On the other hand, a good CRO agency will have deep expertise and specialisation in every aspect of CRO, which will often mean that they’re better equipped to support a CRO consultant in building out an experimentation programme than your internal team would be. 

3. Experiment velocity

With an entire team of dedicated experts working on your website, a CRO agency will be able to run a greater number of high-quality experiments than would a single, in-house CRO consultant. 

For organisations with a greater number of opportunities for optimisation and more revenue at stake, it may make more sense to bring in an agency, who will be able to deliver compounding results at a far faster pace. 

4. Higher win rate

A report from 2019 looking at more than 28,000 experiments found that agencies were able to rack up almost 21% more wins than in-house teams. 

Of course, this win rate differential will vary from case to case – there’ll no doubt be in-house specialists who are able to outperform agencies – but if a high win rate is one of your top priorities, you may want to go down the agency route instead.  

5. Access to a huge database of past experiments

In our case, we’ve stored data on more or less every experiment we’ve ever run. This means that we now have a database with thousands of experiments that we’re able to draw upon to inform our experimentation programmes and deliver maximum ROI for our clients. 

As an example, let’s say that we start working with a new client who has an ecommerce website. One of the first steps in our process is to dig through our database and look for the kinds of experiments that were successful – and unsuccessful – for our other clients who operate in a similar market space. Of course, each client’s website is different, and there’s no guarantee that what worked for one website will work for another, but at the very least, this data gives us additional information that we can use to guide our strategy. 

Our database is one of the biggest reasons that we’re so often able to generate a positive return on investment for our clients within the first 12 weeks of working together – and it’s also why our agency-wide win rate is as high as it is. But in-house consultants won’t have access to this kind of database, which puts them at a big disadvantage in this respect.

6. More innovation

If you hire an in-house consultant, your CRO consultant team will consist of one person. If you hire an agency, you’ll be hiring the collective expertise of a whole team of consultants. 

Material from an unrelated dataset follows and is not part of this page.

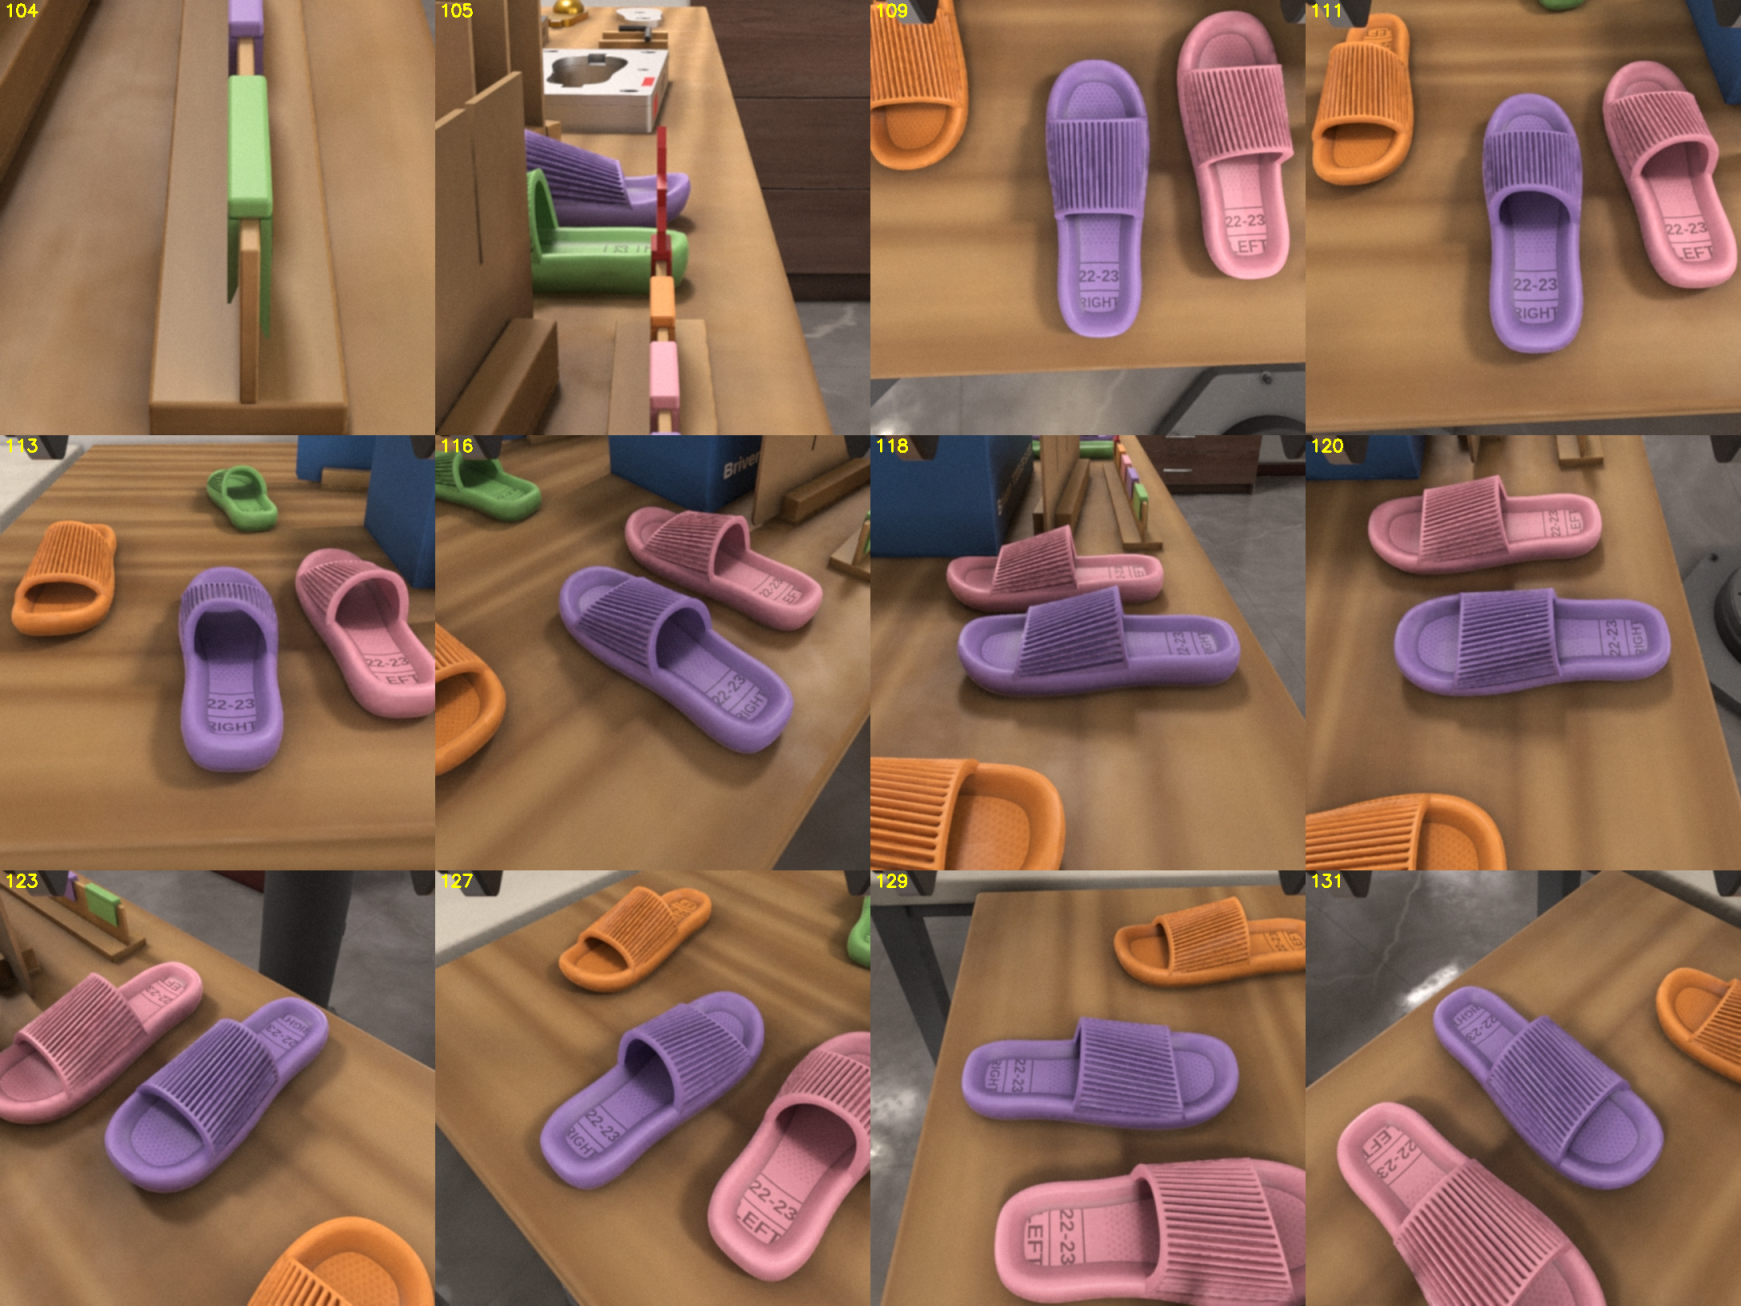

At the time of writing, we currently have a team of 12 consultants and 6 associate consultants, with these numbers growing all the time. This means that when our consultants run into difficulty, they’re able to draw upon the collective creativity, experience, and knowledge of our entire consulting team. This creates all kinds of synergies and allows us to be far more innovative than almost any single CRO consultant – no matter how brilliant.

7. Strategic experimentation

Most good CRO consultants will be able to deliver an effective experimentation programme that helps you optimise your website, but an experienced CRO agency will often have the capability to extend your experimentation programme far beyond the limits of your website. 

For example, we’ve worked with a number of our clients to experiment on their pricing and product strategies, allowing them to gain extremely valuable information about their customers while significantly reducing the risks associated with developing new products and applying untested pricing strategies. 

Read more about our approach to product experimentation. 

By hiring a CRO agency with advanced experimentation capabilities, you’ll have a chance to explore opportunities that go far beyond the usual remit of conversion rate optimisation. 


Final thoughts

Hiring a CRO consultant can be a complicated process. All CRO consultants – whether in-house or agency-side – will need to have certain skills and attributes if they’re going to drive meaningful results through experimentation. We hope that this blog post will give you everything you need to pick the right person – or persons – for your programme’s needs.